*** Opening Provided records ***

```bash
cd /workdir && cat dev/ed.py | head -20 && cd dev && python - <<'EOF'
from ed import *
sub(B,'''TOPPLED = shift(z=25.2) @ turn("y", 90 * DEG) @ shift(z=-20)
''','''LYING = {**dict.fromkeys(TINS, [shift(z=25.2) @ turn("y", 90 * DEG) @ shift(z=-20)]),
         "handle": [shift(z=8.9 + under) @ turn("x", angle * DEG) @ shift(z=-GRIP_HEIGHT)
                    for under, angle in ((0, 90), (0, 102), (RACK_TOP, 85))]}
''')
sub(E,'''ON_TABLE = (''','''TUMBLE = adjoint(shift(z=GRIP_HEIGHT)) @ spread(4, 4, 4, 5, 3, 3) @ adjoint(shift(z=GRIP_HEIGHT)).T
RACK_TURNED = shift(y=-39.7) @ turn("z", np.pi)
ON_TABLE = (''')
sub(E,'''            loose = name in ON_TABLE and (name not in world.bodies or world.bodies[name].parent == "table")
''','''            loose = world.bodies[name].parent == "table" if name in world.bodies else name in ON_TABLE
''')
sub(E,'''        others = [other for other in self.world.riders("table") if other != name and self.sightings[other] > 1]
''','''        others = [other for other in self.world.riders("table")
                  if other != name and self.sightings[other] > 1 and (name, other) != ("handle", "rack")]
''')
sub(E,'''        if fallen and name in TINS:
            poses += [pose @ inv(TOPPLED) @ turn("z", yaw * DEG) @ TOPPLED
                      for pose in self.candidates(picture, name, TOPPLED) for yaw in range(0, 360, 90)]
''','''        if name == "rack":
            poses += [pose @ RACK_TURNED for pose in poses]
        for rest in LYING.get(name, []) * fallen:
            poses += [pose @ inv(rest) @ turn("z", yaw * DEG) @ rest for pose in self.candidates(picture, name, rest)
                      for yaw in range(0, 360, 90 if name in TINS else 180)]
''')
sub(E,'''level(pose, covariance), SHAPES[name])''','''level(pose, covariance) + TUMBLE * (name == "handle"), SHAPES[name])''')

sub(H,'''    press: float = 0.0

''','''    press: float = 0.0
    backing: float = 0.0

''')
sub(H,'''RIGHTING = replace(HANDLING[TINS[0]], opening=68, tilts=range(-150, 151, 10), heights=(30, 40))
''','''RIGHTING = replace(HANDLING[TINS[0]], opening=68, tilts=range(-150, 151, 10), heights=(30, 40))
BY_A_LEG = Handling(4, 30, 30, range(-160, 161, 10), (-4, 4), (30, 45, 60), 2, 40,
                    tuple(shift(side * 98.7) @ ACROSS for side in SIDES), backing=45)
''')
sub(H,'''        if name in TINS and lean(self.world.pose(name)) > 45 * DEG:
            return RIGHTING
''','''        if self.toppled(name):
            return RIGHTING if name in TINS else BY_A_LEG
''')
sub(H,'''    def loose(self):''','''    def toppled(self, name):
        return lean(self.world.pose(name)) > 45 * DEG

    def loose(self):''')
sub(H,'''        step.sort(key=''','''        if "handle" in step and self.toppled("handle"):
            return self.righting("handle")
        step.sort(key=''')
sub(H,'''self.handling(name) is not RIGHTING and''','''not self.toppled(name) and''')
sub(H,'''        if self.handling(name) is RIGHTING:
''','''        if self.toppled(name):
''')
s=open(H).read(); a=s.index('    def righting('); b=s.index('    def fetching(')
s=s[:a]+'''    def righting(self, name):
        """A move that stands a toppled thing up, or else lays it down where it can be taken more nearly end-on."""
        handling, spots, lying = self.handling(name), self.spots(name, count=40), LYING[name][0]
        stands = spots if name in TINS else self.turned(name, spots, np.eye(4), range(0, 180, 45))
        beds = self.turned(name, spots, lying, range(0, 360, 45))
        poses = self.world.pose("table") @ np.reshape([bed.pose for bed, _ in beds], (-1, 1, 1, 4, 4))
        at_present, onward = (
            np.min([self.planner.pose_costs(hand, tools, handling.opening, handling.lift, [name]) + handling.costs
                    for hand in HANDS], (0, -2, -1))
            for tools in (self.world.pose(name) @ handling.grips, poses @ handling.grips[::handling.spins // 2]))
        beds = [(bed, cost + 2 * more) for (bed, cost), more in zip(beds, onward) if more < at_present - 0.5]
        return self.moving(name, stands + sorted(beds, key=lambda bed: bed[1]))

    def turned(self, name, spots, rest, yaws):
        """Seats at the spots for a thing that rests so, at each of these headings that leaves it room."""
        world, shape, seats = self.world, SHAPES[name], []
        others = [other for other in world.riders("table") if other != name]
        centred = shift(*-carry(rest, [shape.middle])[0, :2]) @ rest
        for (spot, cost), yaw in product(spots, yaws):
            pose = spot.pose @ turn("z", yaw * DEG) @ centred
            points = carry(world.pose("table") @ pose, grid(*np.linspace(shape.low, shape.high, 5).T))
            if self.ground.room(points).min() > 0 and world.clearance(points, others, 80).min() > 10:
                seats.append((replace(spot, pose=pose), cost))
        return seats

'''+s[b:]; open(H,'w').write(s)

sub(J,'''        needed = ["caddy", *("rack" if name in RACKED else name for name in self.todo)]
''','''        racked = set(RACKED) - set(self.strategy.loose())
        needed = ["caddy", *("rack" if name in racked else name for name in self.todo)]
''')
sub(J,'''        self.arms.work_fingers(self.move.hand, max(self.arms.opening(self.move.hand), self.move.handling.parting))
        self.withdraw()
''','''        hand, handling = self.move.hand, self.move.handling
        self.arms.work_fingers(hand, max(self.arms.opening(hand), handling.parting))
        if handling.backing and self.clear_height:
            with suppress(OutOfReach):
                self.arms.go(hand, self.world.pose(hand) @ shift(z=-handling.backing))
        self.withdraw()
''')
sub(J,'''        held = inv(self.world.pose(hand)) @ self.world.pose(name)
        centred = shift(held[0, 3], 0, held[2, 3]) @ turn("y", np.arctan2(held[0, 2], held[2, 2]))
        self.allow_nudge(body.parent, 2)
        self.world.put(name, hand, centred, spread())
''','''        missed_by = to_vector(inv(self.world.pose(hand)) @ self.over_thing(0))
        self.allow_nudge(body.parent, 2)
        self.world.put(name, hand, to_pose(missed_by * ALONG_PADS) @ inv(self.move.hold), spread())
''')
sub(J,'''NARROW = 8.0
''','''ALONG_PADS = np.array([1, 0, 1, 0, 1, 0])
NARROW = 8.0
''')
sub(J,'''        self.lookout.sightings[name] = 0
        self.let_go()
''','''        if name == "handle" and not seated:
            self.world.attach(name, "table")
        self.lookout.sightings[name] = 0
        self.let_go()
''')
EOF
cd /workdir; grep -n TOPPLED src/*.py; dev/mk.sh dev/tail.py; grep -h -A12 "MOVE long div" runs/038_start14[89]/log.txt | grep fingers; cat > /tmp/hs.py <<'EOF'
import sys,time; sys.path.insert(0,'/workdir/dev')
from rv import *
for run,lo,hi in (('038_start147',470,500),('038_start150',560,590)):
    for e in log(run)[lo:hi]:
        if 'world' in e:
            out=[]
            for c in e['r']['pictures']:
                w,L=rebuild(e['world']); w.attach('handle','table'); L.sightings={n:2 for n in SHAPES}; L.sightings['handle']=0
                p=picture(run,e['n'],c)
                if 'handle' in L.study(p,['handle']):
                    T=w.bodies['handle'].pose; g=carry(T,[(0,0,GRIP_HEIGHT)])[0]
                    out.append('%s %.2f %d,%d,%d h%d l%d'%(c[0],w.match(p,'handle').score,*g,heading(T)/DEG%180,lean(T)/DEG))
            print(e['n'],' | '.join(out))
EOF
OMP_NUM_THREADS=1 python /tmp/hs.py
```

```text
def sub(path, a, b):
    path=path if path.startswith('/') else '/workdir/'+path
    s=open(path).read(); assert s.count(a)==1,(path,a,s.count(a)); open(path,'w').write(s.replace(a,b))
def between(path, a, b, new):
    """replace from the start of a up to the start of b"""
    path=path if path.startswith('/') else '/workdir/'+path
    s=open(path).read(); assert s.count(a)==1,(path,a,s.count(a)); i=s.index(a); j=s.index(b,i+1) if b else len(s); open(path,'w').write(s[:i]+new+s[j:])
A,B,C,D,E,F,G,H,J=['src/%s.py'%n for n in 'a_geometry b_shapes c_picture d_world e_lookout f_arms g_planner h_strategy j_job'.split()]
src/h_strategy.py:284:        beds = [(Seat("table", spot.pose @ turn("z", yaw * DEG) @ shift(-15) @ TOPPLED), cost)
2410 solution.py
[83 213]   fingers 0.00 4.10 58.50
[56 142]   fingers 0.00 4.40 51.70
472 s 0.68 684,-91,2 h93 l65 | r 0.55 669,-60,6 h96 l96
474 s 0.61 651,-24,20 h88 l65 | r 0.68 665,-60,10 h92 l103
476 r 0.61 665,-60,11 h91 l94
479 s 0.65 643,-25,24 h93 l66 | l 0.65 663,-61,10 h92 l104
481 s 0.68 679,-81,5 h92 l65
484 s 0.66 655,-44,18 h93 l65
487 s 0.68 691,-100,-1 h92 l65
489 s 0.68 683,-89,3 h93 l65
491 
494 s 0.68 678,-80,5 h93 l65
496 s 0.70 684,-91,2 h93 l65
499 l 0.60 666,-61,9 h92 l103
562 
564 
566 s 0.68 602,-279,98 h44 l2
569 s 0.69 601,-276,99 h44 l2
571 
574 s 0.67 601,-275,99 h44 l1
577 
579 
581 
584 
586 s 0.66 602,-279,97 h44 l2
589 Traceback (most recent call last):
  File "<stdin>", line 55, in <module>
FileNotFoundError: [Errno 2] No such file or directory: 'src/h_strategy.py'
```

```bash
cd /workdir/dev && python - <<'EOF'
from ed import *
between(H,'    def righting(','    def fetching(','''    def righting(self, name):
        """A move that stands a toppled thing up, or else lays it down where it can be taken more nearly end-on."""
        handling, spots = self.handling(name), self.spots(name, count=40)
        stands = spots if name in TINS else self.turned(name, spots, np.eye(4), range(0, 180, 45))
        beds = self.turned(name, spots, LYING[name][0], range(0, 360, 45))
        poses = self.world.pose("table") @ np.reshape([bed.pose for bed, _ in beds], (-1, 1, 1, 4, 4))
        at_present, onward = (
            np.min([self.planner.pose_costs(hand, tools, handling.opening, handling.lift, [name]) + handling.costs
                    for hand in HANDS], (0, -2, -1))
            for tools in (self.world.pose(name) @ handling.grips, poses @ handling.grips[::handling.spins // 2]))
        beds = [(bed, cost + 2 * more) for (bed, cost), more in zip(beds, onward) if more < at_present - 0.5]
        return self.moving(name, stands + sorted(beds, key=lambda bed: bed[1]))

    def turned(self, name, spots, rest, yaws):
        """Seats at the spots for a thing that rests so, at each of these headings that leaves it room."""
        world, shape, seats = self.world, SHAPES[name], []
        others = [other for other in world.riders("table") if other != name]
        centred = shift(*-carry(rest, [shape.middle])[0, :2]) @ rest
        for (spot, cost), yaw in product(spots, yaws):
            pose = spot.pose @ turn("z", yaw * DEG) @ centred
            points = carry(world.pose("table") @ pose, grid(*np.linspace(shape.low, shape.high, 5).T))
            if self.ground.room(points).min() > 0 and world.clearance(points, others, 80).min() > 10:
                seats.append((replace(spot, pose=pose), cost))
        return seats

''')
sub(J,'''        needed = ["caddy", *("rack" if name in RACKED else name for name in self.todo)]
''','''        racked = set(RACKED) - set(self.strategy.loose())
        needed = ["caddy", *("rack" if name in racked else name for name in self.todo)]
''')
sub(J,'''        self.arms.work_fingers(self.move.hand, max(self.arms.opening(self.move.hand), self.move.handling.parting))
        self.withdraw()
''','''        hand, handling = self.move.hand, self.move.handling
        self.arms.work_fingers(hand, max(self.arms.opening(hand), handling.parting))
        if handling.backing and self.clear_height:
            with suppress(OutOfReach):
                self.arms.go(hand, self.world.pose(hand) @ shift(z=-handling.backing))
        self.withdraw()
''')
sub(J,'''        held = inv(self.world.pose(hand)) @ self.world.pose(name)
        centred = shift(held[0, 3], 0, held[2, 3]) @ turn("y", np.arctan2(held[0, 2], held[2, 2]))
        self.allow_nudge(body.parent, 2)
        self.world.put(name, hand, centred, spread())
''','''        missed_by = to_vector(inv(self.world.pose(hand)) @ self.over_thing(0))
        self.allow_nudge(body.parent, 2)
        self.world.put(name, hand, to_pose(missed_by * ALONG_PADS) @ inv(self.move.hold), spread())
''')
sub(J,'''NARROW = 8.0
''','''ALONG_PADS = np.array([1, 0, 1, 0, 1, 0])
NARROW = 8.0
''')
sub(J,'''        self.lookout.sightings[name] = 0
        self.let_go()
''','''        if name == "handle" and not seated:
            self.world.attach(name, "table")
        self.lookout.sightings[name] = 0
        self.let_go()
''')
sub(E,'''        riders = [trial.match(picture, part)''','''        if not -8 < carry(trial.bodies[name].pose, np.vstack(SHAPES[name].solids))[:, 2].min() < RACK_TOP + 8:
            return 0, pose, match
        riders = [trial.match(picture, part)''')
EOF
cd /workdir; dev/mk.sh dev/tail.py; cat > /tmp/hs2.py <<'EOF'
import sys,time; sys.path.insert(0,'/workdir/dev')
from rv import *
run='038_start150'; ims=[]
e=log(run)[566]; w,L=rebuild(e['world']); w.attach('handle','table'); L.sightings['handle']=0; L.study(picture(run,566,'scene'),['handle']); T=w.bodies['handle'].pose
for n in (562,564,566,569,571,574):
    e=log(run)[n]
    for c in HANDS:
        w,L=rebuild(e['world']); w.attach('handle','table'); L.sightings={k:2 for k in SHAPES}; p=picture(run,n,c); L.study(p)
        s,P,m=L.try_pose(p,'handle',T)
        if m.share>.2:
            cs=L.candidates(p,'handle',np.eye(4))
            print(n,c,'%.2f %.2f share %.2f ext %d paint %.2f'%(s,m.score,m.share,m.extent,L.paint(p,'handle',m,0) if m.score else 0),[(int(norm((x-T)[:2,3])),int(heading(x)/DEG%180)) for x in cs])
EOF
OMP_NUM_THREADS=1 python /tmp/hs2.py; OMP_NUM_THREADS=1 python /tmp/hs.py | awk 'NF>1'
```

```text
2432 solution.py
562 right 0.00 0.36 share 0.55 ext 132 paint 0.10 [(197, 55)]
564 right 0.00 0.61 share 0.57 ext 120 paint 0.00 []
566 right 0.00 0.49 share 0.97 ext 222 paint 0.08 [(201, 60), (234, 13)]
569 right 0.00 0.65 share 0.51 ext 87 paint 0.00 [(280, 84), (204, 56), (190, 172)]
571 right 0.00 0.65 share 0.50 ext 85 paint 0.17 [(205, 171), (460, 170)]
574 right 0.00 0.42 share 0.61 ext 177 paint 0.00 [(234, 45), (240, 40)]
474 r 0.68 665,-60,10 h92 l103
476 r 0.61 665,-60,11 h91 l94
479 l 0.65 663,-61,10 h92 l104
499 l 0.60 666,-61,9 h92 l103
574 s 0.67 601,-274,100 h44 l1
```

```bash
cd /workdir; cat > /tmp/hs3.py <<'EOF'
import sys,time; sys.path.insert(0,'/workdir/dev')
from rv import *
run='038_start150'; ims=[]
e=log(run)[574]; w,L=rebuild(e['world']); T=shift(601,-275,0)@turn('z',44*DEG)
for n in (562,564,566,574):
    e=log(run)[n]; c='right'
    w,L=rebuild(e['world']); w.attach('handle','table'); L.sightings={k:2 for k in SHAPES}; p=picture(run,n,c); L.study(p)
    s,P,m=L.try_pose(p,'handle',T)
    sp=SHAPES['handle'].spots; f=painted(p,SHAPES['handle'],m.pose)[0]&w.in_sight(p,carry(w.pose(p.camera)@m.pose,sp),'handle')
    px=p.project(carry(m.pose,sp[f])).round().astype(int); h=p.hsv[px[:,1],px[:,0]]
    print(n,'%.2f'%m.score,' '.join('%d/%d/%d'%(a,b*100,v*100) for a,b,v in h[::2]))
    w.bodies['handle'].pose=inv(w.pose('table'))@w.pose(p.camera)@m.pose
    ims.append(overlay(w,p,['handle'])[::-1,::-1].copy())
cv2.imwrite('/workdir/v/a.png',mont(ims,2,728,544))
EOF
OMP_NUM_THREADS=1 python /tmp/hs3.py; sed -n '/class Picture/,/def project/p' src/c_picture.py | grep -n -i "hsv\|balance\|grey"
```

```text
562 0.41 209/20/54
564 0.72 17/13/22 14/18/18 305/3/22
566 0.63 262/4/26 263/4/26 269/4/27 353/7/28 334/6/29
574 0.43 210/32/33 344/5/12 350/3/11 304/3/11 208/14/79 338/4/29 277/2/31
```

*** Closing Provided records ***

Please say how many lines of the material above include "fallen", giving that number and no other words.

2